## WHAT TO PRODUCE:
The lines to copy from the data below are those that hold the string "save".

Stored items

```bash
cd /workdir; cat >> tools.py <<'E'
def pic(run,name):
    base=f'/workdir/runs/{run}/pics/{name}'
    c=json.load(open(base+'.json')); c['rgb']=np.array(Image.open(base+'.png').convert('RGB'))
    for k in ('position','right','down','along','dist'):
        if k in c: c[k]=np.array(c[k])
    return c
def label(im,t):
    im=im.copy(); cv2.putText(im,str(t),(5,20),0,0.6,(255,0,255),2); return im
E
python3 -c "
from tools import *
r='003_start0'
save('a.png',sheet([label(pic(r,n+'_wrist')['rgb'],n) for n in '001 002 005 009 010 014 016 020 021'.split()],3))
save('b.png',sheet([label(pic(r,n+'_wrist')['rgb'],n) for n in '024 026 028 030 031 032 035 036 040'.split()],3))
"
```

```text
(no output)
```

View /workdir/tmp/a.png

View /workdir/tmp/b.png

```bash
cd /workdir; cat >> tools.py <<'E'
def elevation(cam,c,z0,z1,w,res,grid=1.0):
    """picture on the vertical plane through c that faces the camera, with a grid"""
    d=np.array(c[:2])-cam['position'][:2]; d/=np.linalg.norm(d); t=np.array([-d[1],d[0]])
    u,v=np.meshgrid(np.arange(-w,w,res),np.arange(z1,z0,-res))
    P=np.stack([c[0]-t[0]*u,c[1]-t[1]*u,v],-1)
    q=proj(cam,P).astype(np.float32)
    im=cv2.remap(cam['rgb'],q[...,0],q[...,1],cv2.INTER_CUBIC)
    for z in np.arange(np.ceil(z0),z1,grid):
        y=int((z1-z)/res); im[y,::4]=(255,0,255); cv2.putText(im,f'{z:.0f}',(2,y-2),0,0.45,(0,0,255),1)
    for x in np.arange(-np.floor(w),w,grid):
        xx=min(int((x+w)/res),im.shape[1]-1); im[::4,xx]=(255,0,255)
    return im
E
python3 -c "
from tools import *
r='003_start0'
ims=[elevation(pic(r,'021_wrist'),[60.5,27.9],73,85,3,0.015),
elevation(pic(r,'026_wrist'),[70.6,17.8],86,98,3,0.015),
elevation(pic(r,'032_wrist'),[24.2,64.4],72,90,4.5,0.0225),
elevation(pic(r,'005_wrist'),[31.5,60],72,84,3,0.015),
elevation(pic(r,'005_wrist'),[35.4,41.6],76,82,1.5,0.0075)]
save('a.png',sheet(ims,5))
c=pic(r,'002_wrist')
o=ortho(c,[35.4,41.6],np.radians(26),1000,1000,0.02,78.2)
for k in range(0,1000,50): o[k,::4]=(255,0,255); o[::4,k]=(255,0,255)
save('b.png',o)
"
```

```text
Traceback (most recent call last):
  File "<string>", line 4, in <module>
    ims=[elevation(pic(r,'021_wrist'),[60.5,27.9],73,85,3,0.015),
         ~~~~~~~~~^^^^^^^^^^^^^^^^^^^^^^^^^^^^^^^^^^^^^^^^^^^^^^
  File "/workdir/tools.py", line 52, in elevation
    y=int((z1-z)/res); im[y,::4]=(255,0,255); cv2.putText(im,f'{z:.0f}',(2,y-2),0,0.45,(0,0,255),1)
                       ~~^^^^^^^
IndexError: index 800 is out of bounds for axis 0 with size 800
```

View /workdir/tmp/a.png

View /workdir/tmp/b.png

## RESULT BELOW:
save('a.png',sheet([label(pic(r,n+'_wrist')['rgb'],n) for n in '001 002 005 009 010 014 016 020 021'.split()],3))
save('b.png',sheet([label(pic(r,n+'_wrist')['rgb'],n) for n in '024 026 028 030 031 032 035 036 040'.split()],3))
save('a.png',sheet(ims,5))
save('b.png',o)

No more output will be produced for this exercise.